I walk away in a dizzy spell and stumble into a 14th century mederesa (religious college) and strike up a conversation with a wisp-bearded, djellaba-robed member of the clergy who enlightens me on the significance of the number 5. There are five pillars of Islam, people pray five times a day, the city has five concentric rings (religious center, souks, residential areas, walls and gardens) and there are five societal institutions (mosque, school, public fountain, communal oven, hammam). Black smoke billows from a ceramic shop in the distance as I walk into a tannery, the air rancid with the smell of pigeon excrement emanating from ancient vats. I follow a scrofulous cavalcade of donkeys (the only method of transportation in the walled city) and am invited by an old berber lady who calls me into her house for lunch. To my surprise I see Bill and Laura and a couple of other tourists inside a cavernous little room eating from a large bowl of couscous. I am invited to join and partake in an age-old tradition of ritualistic, communal eating.

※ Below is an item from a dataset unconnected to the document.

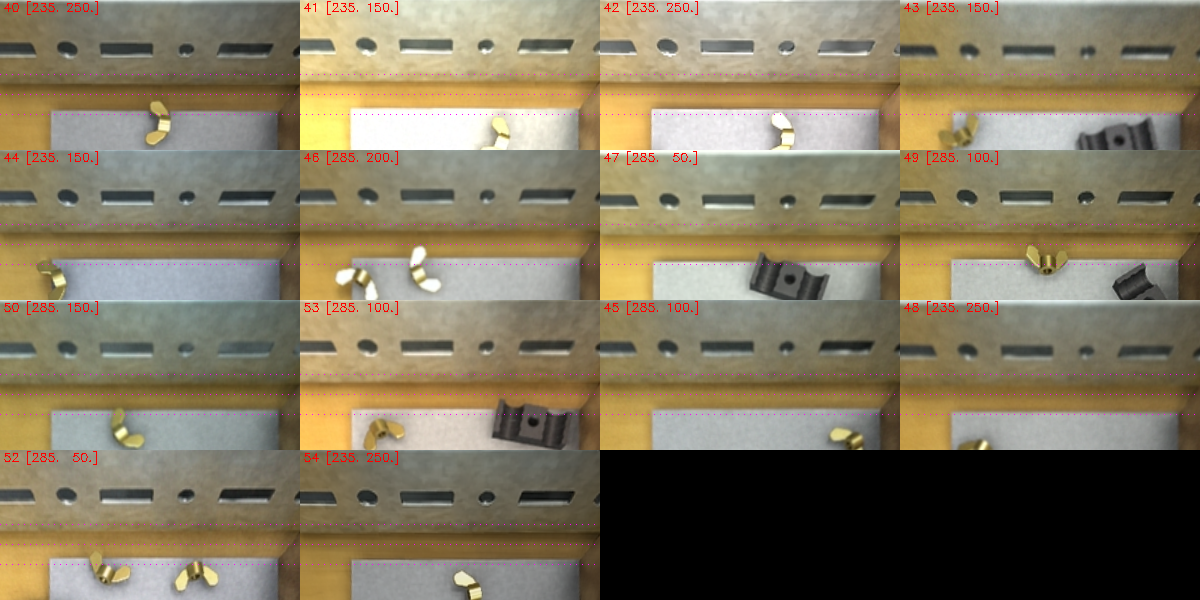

The evening is spent in the frenzied maze of many little streets. I see a water clock and try to figure out how it works and learn that in late 07, Fez celebrates the 800 th birthday of Rumi at its annual world music festival.
There are few spaces in the world that remain untouched by the march of modernity. The medina of Fez is one such space. It is in this city that I felt my frenzied DC life begin to fade away and it is here that I began to remove my leather shield making it easier to throw myself into new travel experiences without restraint.